Он покрутил головой, крикнул гребцам:
— Навались! Разо-ом!
Гребцы навалились, карбас вырвался вперед…
В Соломбале воевода Апраксин торжественно повел царя и свиту к почти законченному строением кораблю. Две малые пушки не враз ударили салют в цареву честь, эхо раскатилось над Двиною. Возле корабля у лестницы стояли два иноземца в кожаных шитых красным бисером жилетах, один — кривоногий, низкорослый, другой — дородный, жирный, с тремя подбородками, корабельные мастера — Николс да Ян. Царь обнял их, потом обежал корабль кругом, раскидывая ногами золотистое щепье. Вернувшись к лестнице, распихал иноземцев, взобрался быстрыми ногами наверх и вдруг аукнул с верхней палубы, как мальчишка. Еще через малое время раскрасневшееся лицо его мелькнуло в пушечном окне слева, потом справа. Завизжало железо — царь пробовал затворы на портах, ладно ли запираются. Потом закричал сердито — звал наверх Лефорта, Федора Юрьевича Ромодановского, Шеина, других свитских.

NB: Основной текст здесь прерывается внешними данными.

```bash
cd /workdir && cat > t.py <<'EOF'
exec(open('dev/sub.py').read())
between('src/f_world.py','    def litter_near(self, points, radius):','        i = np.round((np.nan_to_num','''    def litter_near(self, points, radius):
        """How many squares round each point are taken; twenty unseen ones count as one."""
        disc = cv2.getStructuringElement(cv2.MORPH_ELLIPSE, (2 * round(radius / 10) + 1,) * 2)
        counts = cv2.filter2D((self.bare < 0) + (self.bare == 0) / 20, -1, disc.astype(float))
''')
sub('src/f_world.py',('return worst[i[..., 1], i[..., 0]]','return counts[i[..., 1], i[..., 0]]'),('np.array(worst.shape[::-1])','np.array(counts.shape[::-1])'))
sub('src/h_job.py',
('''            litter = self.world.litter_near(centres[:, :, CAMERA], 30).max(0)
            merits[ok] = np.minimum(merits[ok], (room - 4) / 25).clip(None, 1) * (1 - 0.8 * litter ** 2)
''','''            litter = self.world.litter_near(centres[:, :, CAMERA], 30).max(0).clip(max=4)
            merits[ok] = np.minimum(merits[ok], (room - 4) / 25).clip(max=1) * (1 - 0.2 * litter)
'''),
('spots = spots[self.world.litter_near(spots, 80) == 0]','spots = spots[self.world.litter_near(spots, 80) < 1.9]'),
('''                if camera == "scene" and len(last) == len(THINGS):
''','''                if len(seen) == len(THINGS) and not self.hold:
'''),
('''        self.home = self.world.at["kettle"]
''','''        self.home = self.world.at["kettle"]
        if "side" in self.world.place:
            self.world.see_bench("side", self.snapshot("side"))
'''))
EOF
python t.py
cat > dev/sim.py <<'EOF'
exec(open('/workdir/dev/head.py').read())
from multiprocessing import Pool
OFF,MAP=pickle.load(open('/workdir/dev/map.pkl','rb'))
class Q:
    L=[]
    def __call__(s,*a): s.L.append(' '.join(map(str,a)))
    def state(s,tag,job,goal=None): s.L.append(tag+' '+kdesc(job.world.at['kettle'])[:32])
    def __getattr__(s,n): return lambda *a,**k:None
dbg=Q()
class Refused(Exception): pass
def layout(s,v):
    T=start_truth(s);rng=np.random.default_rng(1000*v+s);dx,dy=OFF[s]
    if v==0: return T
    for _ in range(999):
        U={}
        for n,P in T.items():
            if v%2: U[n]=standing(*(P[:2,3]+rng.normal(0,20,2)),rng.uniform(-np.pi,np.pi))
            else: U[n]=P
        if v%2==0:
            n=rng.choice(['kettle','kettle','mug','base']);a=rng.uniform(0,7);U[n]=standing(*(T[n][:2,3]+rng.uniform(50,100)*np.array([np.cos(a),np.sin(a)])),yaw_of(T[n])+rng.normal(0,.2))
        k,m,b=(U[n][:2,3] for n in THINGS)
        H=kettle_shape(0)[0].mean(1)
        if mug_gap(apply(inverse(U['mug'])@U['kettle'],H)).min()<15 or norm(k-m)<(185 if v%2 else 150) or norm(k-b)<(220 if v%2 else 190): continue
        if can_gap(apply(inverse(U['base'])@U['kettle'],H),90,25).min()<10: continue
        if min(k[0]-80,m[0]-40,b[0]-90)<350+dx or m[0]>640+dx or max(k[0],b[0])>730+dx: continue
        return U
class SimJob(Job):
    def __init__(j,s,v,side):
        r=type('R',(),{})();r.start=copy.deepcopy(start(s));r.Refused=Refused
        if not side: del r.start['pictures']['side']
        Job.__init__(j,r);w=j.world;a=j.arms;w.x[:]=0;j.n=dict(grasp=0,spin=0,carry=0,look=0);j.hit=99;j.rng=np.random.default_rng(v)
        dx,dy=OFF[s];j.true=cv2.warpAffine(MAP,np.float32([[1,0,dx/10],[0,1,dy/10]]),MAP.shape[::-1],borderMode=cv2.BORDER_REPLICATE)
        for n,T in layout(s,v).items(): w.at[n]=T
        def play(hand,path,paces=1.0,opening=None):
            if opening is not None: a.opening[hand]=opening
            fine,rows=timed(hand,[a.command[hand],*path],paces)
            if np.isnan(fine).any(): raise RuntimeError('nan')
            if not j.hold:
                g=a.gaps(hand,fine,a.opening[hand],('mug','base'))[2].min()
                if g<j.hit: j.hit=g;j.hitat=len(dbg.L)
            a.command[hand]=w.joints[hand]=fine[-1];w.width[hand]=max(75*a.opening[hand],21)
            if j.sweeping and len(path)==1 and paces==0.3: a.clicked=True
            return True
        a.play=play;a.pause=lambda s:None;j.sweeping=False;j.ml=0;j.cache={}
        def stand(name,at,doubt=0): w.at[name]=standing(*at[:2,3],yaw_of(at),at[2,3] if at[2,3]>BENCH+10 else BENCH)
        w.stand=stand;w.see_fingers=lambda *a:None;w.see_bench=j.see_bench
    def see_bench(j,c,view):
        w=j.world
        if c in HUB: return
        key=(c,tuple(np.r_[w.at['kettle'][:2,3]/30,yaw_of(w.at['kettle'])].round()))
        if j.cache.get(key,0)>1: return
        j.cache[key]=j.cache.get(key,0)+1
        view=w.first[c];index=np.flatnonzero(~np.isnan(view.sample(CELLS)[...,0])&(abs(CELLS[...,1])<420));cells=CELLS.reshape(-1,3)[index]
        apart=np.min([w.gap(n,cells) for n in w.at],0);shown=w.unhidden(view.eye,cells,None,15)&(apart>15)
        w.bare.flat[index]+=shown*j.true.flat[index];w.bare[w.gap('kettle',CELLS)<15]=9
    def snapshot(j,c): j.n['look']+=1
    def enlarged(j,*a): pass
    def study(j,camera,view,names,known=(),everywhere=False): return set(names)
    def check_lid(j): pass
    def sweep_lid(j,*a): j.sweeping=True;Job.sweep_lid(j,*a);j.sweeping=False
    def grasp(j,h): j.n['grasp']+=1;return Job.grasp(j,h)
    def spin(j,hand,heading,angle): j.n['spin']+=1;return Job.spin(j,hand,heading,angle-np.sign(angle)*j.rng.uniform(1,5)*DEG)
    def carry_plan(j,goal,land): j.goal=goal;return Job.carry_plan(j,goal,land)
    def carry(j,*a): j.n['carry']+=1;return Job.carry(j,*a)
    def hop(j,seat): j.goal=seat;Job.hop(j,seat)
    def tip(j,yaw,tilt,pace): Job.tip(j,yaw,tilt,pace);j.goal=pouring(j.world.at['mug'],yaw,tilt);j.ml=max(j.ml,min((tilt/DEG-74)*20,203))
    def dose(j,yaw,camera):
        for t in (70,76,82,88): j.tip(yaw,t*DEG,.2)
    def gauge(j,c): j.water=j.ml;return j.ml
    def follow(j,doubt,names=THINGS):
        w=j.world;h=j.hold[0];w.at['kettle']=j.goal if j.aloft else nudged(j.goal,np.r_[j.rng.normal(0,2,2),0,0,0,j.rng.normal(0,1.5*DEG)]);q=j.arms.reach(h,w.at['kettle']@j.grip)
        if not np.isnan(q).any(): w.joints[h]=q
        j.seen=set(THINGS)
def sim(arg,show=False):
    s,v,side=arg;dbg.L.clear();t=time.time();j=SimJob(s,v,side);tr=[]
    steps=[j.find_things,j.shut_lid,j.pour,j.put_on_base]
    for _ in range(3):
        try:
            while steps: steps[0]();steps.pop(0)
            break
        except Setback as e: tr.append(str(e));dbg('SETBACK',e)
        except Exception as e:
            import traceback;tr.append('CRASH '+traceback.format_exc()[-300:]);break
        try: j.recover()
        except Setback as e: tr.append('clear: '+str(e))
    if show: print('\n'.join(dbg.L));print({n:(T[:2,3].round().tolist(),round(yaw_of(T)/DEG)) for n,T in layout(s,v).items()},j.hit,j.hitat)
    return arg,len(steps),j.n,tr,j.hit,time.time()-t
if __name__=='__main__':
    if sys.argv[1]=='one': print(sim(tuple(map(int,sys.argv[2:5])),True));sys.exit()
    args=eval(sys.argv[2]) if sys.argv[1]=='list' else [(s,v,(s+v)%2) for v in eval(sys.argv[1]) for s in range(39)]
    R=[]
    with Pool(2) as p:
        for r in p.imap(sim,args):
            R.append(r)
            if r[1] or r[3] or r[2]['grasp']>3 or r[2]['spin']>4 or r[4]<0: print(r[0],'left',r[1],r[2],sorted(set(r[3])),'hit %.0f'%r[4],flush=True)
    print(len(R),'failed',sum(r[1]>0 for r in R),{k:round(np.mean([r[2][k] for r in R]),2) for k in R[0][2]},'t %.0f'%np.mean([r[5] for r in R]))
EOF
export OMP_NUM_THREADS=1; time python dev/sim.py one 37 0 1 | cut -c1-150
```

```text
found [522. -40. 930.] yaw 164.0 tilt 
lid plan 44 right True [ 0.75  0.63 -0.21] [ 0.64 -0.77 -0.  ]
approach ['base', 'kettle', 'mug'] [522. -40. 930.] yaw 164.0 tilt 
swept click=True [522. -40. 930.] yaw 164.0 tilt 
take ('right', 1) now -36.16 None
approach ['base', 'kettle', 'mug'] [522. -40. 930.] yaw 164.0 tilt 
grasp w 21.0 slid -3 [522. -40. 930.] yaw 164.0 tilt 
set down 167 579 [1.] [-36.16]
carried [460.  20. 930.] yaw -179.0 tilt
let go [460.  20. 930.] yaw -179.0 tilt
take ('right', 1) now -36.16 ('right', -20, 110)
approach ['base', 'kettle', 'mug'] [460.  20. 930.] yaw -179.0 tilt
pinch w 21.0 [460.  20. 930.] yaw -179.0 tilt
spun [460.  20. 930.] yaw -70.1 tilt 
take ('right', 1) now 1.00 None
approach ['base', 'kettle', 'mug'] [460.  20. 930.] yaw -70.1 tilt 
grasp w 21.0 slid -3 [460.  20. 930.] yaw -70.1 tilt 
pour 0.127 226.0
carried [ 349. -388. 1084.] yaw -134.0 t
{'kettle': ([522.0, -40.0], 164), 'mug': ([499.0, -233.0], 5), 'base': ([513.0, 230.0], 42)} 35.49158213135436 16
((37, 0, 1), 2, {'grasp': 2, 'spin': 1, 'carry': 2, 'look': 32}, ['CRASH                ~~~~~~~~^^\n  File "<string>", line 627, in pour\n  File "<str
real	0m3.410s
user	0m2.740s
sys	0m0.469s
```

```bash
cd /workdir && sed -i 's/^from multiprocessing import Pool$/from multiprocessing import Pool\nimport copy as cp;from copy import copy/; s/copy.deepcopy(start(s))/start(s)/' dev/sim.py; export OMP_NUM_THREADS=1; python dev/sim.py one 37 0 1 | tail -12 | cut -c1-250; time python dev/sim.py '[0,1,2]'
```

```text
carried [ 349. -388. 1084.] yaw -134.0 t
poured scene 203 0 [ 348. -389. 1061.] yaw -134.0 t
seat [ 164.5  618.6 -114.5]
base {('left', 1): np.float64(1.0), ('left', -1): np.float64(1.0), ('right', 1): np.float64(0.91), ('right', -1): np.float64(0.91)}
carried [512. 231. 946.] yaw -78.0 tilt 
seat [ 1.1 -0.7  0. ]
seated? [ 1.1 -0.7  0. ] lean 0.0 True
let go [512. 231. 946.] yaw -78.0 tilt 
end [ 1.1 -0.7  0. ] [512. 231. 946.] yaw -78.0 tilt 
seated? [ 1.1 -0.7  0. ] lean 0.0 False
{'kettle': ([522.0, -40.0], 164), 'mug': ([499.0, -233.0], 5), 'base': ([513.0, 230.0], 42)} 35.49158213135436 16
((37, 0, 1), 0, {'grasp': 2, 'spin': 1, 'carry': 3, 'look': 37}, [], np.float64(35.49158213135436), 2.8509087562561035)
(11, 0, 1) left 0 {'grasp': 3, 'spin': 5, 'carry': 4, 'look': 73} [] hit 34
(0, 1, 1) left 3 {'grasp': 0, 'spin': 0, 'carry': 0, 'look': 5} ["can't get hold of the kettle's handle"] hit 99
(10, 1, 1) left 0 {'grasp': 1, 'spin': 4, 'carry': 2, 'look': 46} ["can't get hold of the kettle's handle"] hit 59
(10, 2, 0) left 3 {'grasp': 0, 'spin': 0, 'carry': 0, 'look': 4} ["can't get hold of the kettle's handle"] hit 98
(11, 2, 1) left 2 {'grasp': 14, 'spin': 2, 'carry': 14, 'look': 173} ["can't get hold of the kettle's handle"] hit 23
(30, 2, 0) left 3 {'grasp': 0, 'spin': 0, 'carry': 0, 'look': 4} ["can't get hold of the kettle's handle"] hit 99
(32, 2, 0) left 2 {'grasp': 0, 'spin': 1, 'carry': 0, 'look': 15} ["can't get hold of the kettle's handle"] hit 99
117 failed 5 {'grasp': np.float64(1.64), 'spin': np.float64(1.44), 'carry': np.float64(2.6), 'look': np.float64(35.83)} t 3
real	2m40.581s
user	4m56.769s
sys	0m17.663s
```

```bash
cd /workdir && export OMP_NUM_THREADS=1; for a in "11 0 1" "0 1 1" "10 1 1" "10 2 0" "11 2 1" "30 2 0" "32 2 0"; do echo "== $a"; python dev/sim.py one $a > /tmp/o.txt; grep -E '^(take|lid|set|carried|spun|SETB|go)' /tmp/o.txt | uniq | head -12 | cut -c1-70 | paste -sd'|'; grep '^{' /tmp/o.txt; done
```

— Хорош кораблик-то! — сказал Рябов старичку плотнику, спокойно полдничающему на бревнах. — Кто строил?
— Николс да Ян.
— Откудова они взялись?
— Известно, откудова немец берется. Из-за моря.
— Сим летом?
— Сим летом они на Москве были.
— Когда же поспели построить?
— То-то, брат, и загадка. Таков иноземец человек: хоть и нет его, а он есть, хоть и не он делал, а выходит — он. Одно слово — фуфлыга.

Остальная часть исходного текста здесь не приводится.